Joel Greenblatt's 5 'Magic' Stock Picks For 2013

by: Insider Monkey

by Matt Doiron

We have been keeping track of 13F filings from hedge funds and other notable investors as they come in. Even though 13F filings are six to seven weeks old at this point (this wave of filings discloses many of a filer's long equity positions as of the end of December), we have found that it is possible to develop profitable investment strategies based on the information they contain. For example, the most popular small cap stocks among hedge funds have, on average, generated an excess return of 18 percentage points per year (read the details here).
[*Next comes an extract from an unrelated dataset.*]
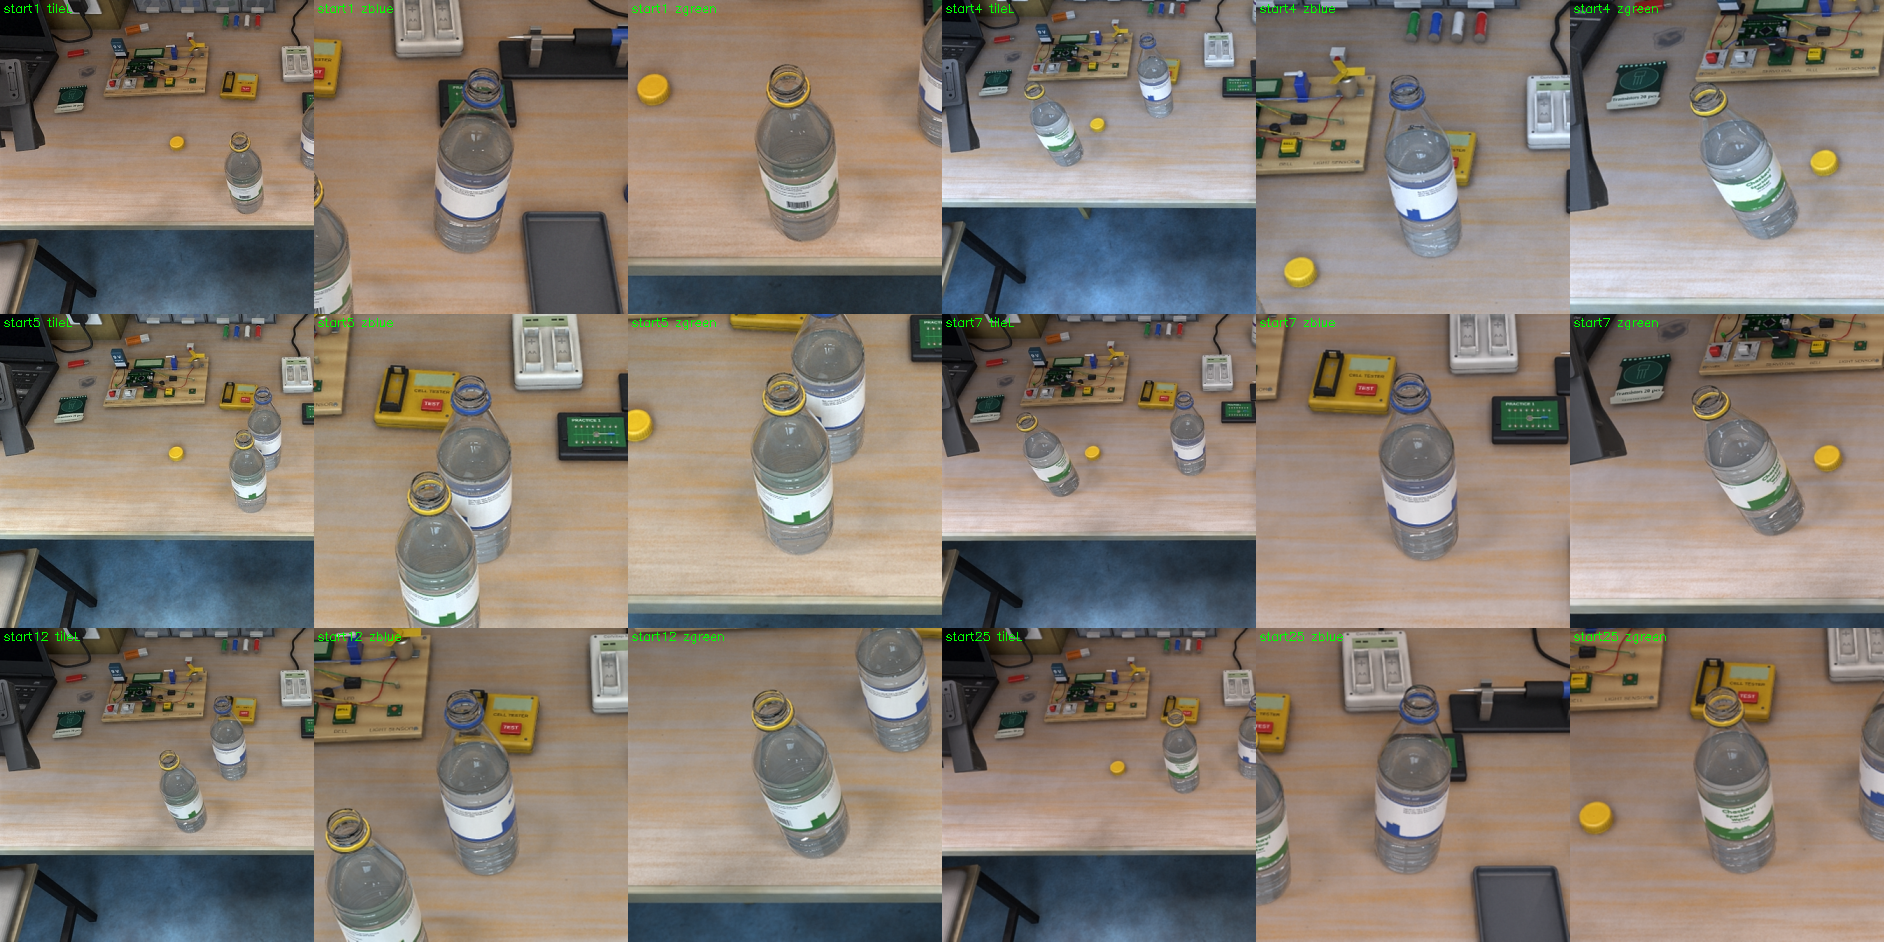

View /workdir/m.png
Of course, a more obvious way to use 13Fs is to treat the stocks listed as recommendations and do more research on the company as long as it passes inspection. Joel Greenblatt of Gotham Asset Management is well known as the author of investing books including You Can Be A Stock Market Genius and the developer of the "Magic Formula" value investing strategy. Learn more about Greenblatt's investing strategy. Here are the five largest holdings by market value in his most recent 13F:

Greenblatt's top pick was Raytheon Company (NYSE:RTN), as he increased his holdings to about 300,000 shares from about 250,000 three months earlier. Raytheon and other aerospace and defense stocks are unpopular picks at the moment as investors worry about cuts to military spending. Earnings were already down 14% last quarter compared to the fourth quarter of 2011. Raytheon trades at 10 times earnings, whether we look at trailing results or at forward estimates for 2014. Aerospace and defense may be a good source of value but it's possible that Greenblatt's strategy isn't fully counting the chances of sharp spending cuts.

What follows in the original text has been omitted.